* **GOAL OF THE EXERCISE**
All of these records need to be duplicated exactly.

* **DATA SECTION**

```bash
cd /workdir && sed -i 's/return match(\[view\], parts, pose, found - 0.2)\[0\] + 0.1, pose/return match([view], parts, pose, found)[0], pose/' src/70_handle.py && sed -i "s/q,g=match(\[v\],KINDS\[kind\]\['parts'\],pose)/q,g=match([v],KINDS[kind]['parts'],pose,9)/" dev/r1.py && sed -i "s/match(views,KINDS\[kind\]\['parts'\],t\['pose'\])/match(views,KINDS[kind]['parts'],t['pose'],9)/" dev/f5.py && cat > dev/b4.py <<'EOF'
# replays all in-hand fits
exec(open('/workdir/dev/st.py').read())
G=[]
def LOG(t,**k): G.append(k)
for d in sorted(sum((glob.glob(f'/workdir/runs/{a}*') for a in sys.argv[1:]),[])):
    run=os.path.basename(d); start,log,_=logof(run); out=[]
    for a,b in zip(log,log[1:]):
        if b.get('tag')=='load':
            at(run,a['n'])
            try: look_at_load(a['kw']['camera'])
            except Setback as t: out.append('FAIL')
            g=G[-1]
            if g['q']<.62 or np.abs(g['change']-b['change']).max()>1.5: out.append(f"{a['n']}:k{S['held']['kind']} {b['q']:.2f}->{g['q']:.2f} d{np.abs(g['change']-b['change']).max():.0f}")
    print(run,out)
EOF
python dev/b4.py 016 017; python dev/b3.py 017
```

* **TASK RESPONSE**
```bash
cd /workdir && sed -i 's/return match(\[view\], parts, pose, found - 0.2)\[0\] + 0.1, pose/return match([view], parts, pose, found)[0], pose/' src/70_handle.py && sed -i "s/q,g=match(\[v\],KINDS\[kind\]\['parts'\],pose)/q,g=match([v],KINDS[kind]['parts'],pose,9)/" dev/r1.py && sed -i "s/match(views,KINDS\[kind\]\['parts'\],t\['pose'\])/match(views,KINDS[kind]['parts'],t['pose'],9)/" dev/f5.py && cat > dev/b4.py <<'EOF'
# replays all in-hand fits
exec(open('/workdir/dev/st.py').read())
G=[]
def LOG(t,**k): G.append(k)
for d in sorted(sum((glob.glob(f'/workdir/runs/{a}*') for a in sys.argv[1:]),[])):
    run=os.path.basename(d); start,log,_=logof(run); out=[]
    for a,b in zip(log,log[1:]):
        if b.get('tag')=='load':
            at(run,a['n'])
            try: look_at_load(a['kw']['camera'])
            except Setback as t: out.append('FAIL')
            g=G[-1]
            if g['q']<.62 or np.abs(g['change']-b['change']).max()>1.5: out.append(f"{a['n']}:k{S['held']['kind']} {b['q']:.2f}->{g['q']:.2f} d{np.abs(g['change']-b['change']).max():.0f}")
    print(run,out)
EOF
python dev/b4.py 016 017; python dev/b3.py 017
```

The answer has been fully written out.